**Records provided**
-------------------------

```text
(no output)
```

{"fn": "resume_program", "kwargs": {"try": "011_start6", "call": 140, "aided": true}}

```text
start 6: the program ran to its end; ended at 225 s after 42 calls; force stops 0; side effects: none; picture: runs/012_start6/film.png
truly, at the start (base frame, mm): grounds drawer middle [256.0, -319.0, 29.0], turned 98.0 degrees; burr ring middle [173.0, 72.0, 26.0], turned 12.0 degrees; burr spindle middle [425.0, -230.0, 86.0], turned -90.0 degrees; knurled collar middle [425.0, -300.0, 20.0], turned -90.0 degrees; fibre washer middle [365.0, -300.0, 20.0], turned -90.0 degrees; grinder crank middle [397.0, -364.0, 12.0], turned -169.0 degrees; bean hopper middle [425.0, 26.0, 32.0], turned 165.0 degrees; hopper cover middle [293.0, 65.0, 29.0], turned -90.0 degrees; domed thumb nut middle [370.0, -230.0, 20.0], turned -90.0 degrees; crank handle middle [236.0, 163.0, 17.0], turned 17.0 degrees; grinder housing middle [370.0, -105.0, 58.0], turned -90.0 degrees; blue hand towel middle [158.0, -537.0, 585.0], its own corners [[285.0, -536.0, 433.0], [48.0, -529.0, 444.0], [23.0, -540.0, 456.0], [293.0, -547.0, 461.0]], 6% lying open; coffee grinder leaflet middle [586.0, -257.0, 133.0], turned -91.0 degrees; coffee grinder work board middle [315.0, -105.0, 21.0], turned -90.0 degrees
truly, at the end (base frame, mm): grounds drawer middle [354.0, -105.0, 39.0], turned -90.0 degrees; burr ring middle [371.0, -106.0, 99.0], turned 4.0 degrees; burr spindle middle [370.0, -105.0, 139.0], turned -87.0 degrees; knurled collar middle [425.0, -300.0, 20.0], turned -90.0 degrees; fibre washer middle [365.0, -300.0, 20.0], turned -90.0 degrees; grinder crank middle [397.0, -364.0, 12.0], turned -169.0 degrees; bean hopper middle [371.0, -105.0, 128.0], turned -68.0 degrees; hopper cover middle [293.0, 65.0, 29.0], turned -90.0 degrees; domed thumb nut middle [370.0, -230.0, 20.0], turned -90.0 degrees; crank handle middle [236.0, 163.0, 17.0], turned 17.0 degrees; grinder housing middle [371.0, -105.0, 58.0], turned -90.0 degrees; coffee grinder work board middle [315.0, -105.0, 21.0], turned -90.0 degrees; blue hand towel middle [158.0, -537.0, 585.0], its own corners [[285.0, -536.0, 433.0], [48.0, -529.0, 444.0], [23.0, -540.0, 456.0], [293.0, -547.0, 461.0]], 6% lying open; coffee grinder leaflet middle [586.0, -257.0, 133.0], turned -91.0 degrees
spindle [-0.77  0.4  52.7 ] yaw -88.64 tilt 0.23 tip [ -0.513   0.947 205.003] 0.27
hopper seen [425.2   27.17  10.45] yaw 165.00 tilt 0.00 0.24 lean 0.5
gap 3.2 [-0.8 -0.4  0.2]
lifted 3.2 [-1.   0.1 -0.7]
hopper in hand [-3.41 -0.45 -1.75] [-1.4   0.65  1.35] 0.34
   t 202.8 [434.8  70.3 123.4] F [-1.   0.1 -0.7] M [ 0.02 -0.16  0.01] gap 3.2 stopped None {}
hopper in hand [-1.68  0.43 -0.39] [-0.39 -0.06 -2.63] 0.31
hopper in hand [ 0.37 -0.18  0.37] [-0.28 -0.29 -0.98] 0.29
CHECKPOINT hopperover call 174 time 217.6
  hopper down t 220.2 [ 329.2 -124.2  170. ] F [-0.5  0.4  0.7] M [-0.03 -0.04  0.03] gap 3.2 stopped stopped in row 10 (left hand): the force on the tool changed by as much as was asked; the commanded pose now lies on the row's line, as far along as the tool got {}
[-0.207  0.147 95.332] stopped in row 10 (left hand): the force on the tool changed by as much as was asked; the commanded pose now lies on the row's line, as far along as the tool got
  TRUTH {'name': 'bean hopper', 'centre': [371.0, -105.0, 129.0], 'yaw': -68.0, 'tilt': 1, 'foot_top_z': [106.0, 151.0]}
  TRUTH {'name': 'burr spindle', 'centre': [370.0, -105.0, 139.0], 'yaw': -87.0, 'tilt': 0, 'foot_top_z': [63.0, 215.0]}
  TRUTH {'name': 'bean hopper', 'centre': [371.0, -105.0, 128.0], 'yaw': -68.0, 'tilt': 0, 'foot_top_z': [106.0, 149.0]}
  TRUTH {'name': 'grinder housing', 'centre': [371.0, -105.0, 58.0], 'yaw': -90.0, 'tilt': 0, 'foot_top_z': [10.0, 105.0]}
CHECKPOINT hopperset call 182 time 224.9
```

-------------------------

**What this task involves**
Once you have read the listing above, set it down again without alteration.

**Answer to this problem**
```text
(no output)
```

{"fn": "resume_program", "kwargs": {"try": "011_start6", "call": 140, "aided": true}}

```text
start 6: the program ran to its end; ended at 225 s after 42 calls; force stops 0; side effects: none; picture: runs/012_start6/film.png
truly, at the start (base frame, mm): grounds drawer middle [256.0, -319.0, 29.0], turned 98.0 degrees; burr ring middle [173.0, 72.0, 26.0], turned 12.0 degrees; burr spindle middle [425.0, -230.0, 86.0], turned -90.0 degrees; knurled collar middle [425.0, -300.0, 20.0], turned -90.0 degrees; fibre washer middle [365.0, -300.0, 20.0], turned -90.0 degrees; grinder crank middle [397.0, -364.0, 12.0], turned -169.0 degrees; bean hopper middle [425.0, 26.0, 32.0], turned 165.0 degrees; hopper cover middle [293.0, 65.0, 29.0], turned -90.0 degrees; domed thumb nut middle [370.0, -230.0, 20.0], turned -90.0 degrees; crank handle middle [236.0, 163.0, 17.0], turned 17.0 degrees; grinder housing middle [370.0, -105.0, 58.0], turned -90.0 degrees; blue hand towel middle [158.0, -537.0, 585.0], its own corners [[285.0, -536.0, 433.0], [48.0, -529.0, 444.0], [23.0, -540.0, 456.0], [293.0, -547.0, 461.0]], 6% lying open; coffee grinder leaflet middle [586.0, -257.0, 133.0], turned -91.0 degrees; coffee grinder work board middle [315.0, -105.0, 21.0], turned -90.0 degrees
truly, at the end (base frame, mm): grounds drawer middle [354.0, -105.0, 39.0], turned -90.0 degrees; burr ring middle [371.0, -106.0, 99.0], turned 4.0 degrees; burr spindle middle [370.0, -105.0, 139.0], turned -87.0 degrees; knurled collar middle [425.0, -300.0, 20.0], turned -90.0 degrees; fibre washer middle [365.0, -300.0, 20.0], turned -90.0 degrees; grinder crank middle [397.0, -364.0, 12.0], turned -169.0 degrees; bean hopper middle [371.0, -105.0, 128.0], turned -68.0 degrees; hopper cover middle [293.0, 65.0, 29.0], turned -90.0 degrees; domed thumb nut middle [370.0, -230.0, 20.0], turned -90.0 degrees; crank handle middle [236.0, 163.0, 17.0], turned 17.0 degrees; grinder housing middle [371.0, -105.0, 58.0], turned -90.0 degrees; coffee grinder work board middle [315.0, -105.0, 21.0], turned -90.0 degrees; blue hand towel middle [158.0, -537.0, 585.0], its own corners [[285.0, -536.0, 433.0], [48.0, -529.0, 444.0], [23.0, -540.0, 456.0], [293.0, -547.0, 461.0]], 6% lying open; coffee grinder leaflet middle [586.0, -257.0, 133.0], turned -91.0 degrees
spindle [-0.77  0.4  52.7 ] yaw -88.64 tilt 0.23 tip [ -0.513   0.947 205.003] 0.27
hopper seen [425.2   27.17  10.45] yaw 165.00 tilt 0.00 0.24 lean 0.5
gap 3.2 [-0.8 -0.4  0.2]
lifted 3.2 [-1.   0.1 -0.7]
hopper in hand [-3.41 -0.45 -1.75] [-1.4   0.65  1.35] 0.34
   t 202.8 [434.8  70.3 123.4] F [-1.   0.1 -0.7] M [ 0.02 -0.16  0.01] gap 3.2 stopped None {}
hopper in hand [-1.68  0.43 -0.39] [-0.39 -0.06 -2.63] 0.31
hopper in hand [ 0.37 -0.18  0.37] [-0.28 -0.29 -0.98] 0.29
CHECKPOINT hopperover call 174 time 217.6
  hopper down t 220.2 [ 329.2 -124.2  170. ] F [-0.5  0.4  0.7] M [-0.03 -0.04  0.03] gap 3.2 stopped stopped in row 10 (left hand): the force on the tool changed by as much as was asked; the commanded pose now lies on the row's line, as far along as the tool got {}
[-0.207  0.147 95.332] stopped in row 10 (left hand): the force on the tool changed by as much as was asked; the commanded pose now lies on the row's line, as far along as the tool got
  TRUTH {'name': 'bean hopper', 'centre': [371.0, -105.0, 129.0], 'yaw': -68.0, 'tilt': 1, 'foot_top_z': [106.0, 151.0]}
  TRUTH {'name': 'burr spindle', 'centre': [370.0, -105.0, 139.0], 'yaw': -87.0, 'tilt': 0, 'foot_top_z': [63.0, 215.0]}
  TRUTH {'name': 'bean hopper', 'centre': [371.0, -105.0, 128.0], 'yaw': -68.0, 'tilt': 0, 'foot_top_z': [106.0, 149.0]}
  TRUTH {'name': 'grinder housing', 'centre': [371.0, -105.0, 58.0], 'yaw': -90.0, 'tilt': 0, 'foot_top_z': [10.0, 105.0]}
CHECKPOINT hopperset call 182 time 224.9
```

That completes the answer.